Şuâlar, On Dördüncü Şuâ, s. 320
***
Evet, iman, kalbde, kafada daimî bir mânevî yasakçı bıraktığından, fena meyelânlar histen, nefisten çıktıkça ‘yasaktır’ der, tard eder, kaçırır.
Evet, insanın fiilleri kalbin, hissin temayülâtından çıkar. O temayülât, ruhun ihtisasatından ve ihtiyacatından gelir. Ruh ise, iman nuru ile harekete gelir. Hayır ise yapar, şer ise kendini çekmeye çalışır.
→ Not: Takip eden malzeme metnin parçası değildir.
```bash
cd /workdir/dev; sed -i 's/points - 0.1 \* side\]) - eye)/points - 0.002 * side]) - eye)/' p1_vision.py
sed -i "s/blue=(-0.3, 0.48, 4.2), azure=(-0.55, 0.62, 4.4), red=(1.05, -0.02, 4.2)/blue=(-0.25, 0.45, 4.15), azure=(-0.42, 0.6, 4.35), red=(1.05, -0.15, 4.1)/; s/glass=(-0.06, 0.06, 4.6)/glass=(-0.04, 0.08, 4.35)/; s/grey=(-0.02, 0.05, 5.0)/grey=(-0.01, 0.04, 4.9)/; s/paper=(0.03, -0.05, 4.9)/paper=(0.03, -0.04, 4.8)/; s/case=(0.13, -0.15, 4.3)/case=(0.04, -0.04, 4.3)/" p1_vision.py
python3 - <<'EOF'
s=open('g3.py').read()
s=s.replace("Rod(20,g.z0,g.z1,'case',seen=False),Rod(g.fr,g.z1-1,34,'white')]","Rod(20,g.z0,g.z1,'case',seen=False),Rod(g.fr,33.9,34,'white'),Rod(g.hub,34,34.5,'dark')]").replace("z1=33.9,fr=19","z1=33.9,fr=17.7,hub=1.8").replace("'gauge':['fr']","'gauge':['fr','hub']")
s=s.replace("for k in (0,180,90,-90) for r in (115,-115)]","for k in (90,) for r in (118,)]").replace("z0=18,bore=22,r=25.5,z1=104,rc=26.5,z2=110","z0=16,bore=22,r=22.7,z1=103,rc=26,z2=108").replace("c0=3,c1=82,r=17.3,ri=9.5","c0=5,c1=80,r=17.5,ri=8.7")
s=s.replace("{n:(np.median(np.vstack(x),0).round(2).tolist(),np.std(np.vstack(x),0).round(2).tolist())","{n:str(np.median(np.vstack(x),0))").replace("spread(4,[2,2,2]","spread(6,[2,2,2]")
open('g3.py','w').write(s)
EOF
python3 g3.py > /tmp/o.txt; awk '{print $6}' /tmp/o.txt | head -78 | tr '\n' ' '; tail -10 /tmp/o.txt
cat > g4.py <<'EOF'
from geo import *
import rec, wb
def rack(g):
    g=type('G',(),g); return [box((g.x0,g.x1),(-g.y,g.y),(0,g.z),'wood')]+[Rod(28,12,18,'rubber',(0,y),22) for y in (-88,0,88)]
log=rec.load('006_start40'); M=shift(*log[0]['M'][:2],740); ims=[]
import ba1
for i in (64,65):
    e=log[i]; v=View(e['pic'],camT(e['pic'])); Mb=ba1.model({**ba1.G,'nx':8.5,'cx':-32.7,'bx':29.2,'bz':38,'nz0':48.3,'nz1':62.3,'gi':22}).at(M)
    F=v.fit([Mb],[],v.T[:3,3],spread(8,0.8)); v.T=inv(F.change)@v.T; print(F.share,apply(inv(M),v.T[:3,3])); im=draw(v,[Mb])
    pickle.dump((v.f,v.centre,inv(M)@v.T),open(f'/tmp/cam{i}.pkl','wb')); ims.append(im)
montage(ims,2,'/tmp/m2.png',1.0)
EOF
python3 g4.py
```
Daha kör hisler onu yanlış yola sevk edip mağlûp etmez.
Elhasıl: Had ve ceza, emr-i İlâhî ve adalet-i Rabbaniye namına icrâ edildiği vakit, hem ruh, hem akıl, hem vicdan, hem insaniyetin mahiyetindeki lâtifeleri müteessir ve alâkadar olurlar. İşte bu mânâ içindir ki, elli senede bir ceza, sizin her gün müteaddit hapsinizden ziyade bize fayda veriyor. Sizin adalet namı altındaki cezalarınız, yalnız vehminizi müteessir eder. Çünkü biriniz hırsızlığa niyet ettiği vakit, millet, vatan maslahatı ve menfaati hesabına cezaya çarpılmak vehmi gelir. Yahut insanlar eğer bilseler ona fena nazarla bakarlar. Eğer aleyhinde tebeyyün etse, hükûmet de onu hapsetmek ihtimali hatırına geliyor. O vakit yalnız kuvve-i vâhimesi cüz’î bir teessür hisseder. Halbuki nefis ve hissinden çıkan—hususan ihtiyacı da varsa—kuvvetli bir meyelân galebe eder. Daha o fenalıktan vazgeçmek için o cezanız fayda vermiyor. Hem de emr-i İlâhî ile olmadığından, o cezalar da adalet değil. Abdestsiz, kıblesiz namaz kılmak gibi battal olur, bozulur. Demek, hakikî adalet ve tesirli ceza odur ki, Allah’ın emri nâmıyla olsun. Yoksa tesiri yüzden bire iner.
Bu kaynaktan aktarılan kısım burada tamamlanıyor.